書かれている線や記号は意味不明なものが多い。何かを表しているはずだがさっぱりだ。
「え~っと、これは何の図でしょうか」
「これはあなたが生まれた時の星の位置を記した物よ。ここにあなたの性格とか運命が書かれているのよ」
「それで…何がどうなっているか私にはさっぱりなんですけど…」
ナカコさんはさっと目を通して図をよく読んでいる。隣にいるルーテンちゃんは何故か驚いたような表情をしている。
「お母さん、これ。言ったほうがいいのかな」
「ルー?前にも言ったけど軽々しく人前で図を指さしちゃだめよ。これは人様の行く道を変えるかもしれないんだから」
「はい…」
私は既に指さされた先の記号を見てしまった。何かが集中しているようにも見えるし、何かが集中するのを遠ざけているようにも見える。
「これは死の星です。あなたは死にかけることが多いようですが、周りの人が助けてくれるようですね」
「こちらは…あら、良かったですね。結婚運はあるようですね。結婚後も円満な家庭を持てるようです。中々いませんよ、こんな人」
「と、言うと?」
「そもそも結婚できない人と、結婚しても別れる人。望みの人と結婚できない人というはかなりの数居るものなんですよ」
「それに、あなたには統率の力があるようですね。冒険者のリーダーとかになるのかしら」
「それと、正義感が少し強い様ですね。それでも一人で抱え込んではいけませんよ。周りの人に頼るべきです」
ぽつぽつと呟くように話していたナカコさんは星見台を動かして次々と別の図を作り出す。まるで時間を進めているかのようだ。
「これは…言うべきか…いや。止めておこうか」
「一体なにがあるんですか?お、教えてください!」
「はっきりとは分からないけど、この先衰弱することがあるようね。しかもかなり深刻みたい」
「それに裏切りがあるようね。誰かかはわからないけど」
はっきりとしたことは分からないようだがそれでも何かの忠告にすら聞こえてくる。現時点で言えることは将来はかなり大変だってことだろうか。

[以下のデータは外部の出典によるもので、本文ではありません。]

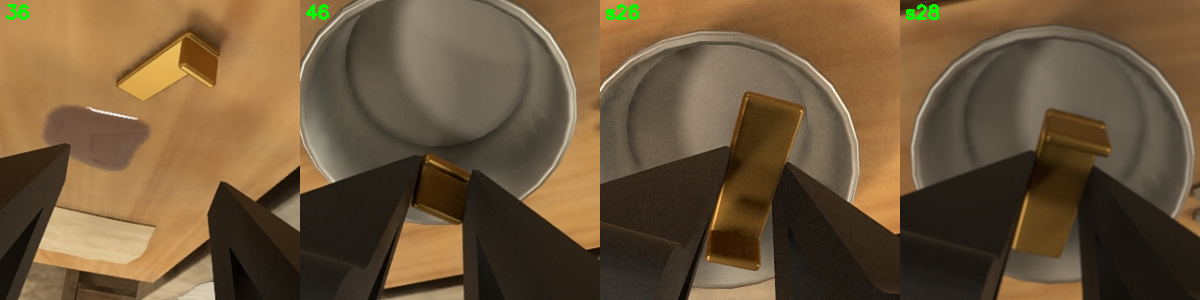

「どうやって観ているのか全然分かりませんけど。ありがとうございます。気を付けて生きたいと思いました」
「いいのよ。なんだか凄そうな人生を送る人を見るのは楽しいもの」
「お代は…」
「銀貨二枚ね。後はお気持ちってやつね」
こんなにしてもらって銀貨二枚?そんなはずはない。この占いが当たるかどうか保証はないがそれでも銀貨二枚以上の価値があるのは勘で分かる。
私は金貨5枚を机に置いて立ち上がる。
「色々とお邪魔してすいませんでした。でも、占って頂いてありがとうございました」
「ふふふ。お元気でね」
「お元気で!」
そのまま風魔法で体を浮かせて占い師の家族の元を去る。
未来のことは分からない。不安しかないけど、なんだか大丈夫な気がしてきたのは何故だろうか。